Those words made things make more sense to me. It made my interactions and hopes and disappointments in my husband and other men around me make more sense. It made some of my worst mistakes, although I still take ownership of them, make more sense. I believe with my whole heart that the words I heard that day are true.

I did go to the reunion I talked about last week over the weekend of the 4th. It actually went very well. I was able to see relatives that I haven't for a very long time and talk to "kids" I grew up with who are no longer kids that I haven't seen in an equally long time.
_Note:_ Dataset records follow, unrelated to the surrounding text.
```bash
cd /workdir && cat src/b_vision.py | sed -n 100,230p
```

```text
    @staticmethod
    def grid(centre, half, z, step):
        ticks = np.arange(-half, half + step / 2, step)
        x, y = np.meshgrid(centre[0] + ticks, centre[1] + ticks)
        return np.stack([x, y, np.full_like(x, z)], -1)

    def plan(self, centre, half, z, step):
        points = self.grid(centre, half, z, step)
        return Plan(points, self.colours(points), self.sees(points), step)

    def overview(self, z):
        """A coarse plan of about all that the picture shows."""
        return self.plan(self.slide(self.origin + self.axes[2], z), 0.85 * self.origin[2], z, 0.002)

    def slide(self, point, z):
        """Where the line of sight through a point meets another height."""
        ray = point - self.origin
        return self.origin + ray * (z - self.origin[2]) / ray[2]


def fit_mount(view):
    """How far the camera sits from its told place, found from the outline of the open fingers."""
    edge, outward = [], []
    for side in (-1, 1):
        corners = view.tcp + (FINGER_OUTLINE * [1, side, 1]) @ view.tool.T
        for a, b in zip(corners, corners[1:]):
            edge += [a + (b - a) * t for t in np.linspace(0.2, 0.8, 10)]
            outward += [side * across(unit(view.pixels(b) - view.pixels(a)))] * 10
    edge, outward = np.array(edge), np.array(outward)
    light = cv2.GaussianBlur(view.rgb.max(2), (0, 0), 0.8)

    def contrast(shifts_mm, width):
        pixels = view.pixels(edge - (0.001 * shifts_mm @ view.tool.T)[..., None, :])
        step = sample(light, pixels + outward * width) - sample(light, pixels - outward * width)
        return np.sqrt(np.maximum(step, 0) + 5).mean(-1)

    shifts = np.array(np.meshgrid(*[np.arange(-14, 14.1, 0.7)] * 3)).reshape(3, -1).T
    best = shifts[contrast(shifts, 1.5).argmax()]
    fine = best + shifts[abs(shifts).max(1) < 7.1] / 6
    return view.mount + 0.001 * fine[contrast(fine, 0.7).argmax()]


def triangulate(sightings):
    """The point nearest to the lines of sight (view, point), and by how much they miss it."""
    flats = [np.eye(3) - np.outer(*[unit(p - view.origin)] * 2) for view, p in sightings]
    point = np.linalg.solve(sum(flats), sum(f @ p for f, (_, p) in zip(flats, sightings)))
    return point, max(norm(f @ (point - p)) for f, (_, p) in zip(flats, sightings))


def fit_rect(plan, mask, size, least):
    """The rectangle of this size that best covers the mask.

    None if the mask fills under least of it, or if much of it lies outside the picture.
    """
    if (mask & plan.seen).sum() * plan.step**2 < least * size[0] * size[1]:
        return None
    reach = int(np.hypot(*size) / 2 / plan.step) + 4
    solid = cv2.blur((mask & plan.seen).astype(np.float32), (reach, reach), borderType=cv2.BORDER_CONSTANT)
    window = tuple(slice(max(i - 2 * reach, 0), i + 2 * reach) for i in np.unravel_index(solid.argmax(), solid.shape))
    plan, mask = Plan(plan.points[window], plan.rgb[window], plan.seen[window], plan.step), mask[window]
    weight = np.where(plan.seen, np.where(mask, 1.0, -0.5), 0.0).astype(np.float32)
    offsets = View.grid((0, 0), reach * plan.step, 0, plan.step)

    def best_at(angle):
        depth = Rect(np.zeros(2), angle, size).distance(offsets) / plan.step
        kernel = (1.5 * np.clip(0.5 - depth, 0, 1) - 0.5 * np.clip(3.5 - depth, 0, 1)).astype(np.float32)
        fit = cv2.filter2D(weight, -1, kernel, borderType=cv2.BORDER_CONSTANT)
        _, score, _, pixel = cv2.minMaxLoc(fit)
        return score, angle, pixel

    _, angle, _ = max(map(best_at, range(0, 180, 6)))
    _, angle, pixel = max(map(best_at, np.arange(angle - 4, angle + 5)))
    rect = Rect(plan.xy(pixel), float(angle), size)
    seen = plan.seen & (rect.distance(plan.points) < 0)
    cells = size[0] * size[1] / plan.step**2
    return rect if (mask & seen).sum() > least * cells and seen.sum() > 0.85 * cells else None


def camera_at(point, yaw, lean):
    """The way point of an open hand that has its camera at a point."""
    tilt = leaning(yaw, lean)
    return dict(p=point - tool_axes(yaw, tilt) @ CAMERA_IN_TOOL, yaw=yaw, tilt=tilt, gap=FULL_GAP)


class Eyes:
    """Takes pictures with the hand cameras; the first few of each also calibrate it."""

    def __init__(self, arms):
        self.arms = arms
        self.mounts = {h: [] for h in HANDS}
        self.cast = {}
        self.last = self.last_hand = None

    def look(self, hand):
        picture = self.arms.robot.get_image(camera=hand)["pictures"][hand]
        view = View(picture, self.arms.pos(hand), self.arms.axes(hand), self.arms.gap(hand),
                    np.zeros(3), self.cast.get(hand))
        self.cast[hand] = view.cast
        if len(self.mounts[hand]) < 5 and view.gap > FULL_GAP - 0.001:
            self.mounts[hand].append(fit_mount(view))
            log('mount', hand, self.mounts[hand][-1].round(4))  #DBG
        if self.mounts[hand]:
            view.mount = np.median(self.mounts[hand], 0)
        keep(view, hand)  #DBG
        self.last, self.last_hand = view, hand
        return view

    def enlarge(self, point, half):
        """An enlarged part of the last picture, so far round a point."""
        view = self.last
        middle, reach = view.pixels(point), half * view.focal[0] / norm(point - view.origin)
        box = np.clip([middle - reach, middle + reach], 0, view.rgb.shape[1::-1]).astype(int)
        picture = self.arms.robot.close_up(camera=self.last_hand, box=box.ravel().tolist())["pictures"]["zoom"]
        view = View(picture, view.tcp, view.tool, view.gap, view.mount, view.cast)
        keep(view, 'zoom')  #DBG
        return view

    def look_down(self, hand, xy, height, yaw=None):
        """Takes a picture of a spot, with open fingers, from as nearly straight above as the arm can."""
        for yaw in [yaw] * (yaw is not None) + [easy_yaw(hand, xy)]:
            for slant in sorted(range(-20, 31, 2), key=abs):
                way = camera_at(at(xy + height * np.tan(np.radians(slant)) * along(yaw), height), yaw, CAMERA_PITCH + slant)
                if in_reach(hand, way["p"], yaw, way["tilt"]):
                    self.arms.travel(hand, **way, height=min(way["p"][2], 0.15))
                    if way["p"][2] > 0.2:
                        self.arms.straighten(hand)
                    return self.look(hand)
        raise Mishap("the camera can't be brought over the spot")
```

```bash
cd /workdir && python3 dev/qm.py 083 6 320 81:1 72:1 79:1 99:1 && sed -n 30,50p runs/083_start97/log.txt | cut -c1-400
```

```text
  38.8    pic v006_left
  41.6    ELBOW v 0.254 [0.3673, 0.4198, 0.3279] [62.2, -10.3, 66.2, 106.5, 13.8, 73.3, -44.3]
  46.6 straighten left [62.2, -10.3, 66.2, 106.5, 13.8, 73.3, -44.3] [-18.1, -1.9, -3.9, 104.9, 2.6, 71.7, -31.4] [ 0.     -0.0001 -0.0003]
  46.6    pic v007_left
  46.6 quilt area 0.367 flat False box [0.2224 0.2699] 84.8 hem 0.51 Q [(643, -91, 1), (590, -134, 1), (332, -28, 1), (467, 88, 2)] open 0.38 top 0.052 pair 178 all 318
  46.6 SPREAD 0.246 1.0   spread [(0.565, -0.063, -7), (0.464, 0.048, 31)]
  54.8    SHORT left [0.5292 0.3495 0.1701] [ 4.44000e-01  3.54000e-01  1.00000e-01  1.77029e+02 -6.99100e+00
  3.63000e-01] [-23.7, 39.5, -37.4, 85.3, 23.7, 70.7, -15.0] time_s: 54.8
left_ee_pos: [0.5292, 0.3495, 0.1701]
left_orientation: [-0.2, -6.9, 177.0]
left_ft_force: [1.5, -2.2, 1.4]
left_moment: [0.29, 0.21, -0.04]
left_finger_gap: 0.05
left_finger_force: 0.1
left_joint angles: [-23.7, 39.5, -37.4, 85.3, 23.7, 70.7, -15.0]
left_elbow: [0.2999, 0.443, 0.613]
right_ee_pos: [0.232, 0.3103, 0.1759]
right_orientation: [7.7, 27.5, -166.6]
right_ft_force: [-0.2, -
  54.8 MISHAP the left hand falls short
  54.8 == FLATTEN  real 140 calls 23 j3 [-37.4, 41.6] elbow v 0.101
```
I think spacing attending those reunions out a good 5-10 years might be a good idea! Despite the pain in the family, there were many people there who were genuine and genuinely living their lives for Christ and striving to do so in their own families. I am proud of that. Christ works in a family of hurt and it was beautiful to see His rays of light intermixed with the pain. I am grateful I went and stuck around long enough to see those lights.

This was my dad's family. My dad and I did not have a good relationship when I was growing up. There was quite a bit of pain involved and very little to balance it out. I can remember only a handful of times when we spent any time together. I don't believe I had the kind of father I needed.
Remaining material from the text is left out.